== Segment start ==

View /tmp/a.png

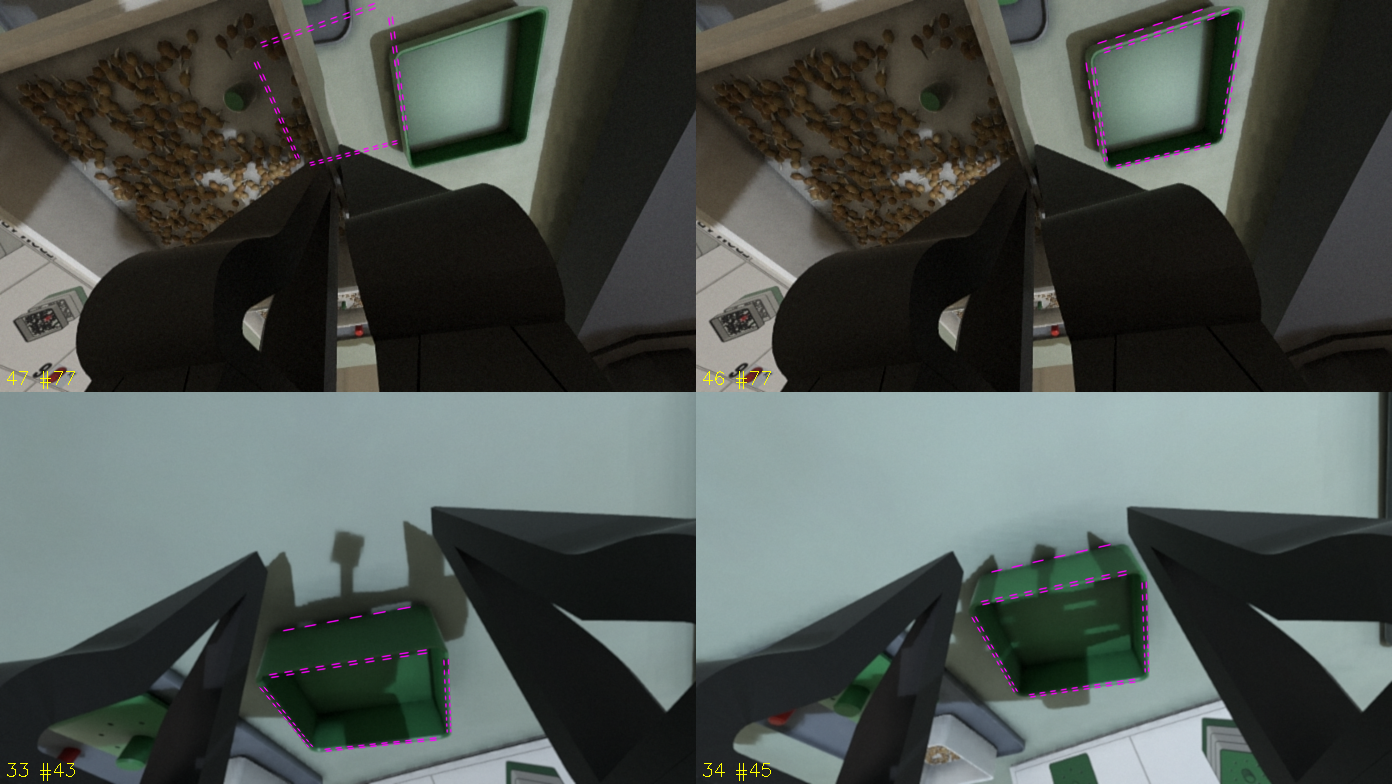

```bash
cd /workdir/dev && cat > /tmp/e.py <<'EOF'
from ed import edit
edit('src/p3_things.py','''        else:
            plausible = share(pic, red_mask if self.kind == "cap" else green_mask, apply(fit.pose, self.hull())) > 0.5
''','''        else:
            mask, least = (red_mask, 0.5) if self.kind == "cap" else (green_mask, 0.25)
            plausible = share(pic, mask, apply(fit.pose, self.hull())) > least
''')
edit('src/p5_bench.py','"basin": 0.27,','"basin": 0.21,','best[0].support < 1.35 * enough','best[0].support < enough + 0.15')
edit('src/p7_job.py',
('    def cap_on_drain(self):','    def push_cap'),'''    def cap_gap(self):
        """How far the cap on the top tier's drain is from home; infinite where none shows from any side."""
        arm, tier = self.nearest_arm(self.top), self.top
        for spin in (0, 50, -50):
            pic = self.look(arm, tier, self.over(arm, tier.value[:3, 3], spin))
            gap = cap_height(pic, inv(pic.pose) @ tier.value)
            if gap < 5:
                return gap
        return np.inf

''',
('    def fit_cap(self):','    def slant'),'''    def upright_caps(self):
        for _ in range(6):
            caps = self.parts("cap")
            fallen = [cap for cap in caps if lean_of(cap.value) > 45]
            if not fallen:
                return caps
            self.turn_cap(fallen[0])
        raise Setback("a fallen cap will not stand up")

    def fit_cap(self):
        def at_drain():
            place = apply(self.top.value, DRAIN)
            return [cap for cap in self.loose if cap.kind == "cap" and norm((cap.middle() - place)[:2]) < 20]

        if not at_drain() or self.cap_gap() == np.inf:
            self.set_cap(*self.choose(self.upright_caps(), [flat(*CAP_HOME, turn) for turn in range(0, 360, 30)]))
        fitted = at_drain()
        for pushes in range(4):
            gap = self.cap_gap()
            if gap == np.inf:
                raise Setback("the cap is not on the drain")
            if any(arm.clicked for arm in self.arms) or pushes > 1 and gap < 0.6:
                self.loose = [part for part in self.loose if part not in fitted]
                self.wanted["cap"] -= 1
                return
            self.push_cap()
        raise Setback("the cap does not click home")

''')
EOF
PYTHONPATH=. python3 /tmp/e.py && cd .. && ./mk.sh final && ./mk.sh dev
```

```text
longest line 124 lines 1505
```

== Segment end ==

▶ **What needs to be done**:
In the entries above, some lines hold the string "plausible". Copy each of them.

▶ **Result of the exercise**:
            plausible = share(pic, red_mask if self.kind == "cap" else green_mask, apply(fit.pose, self.hull())) > 0.5
            plausible = share(pic, mask, apply(fit.pose, self.hull())) > least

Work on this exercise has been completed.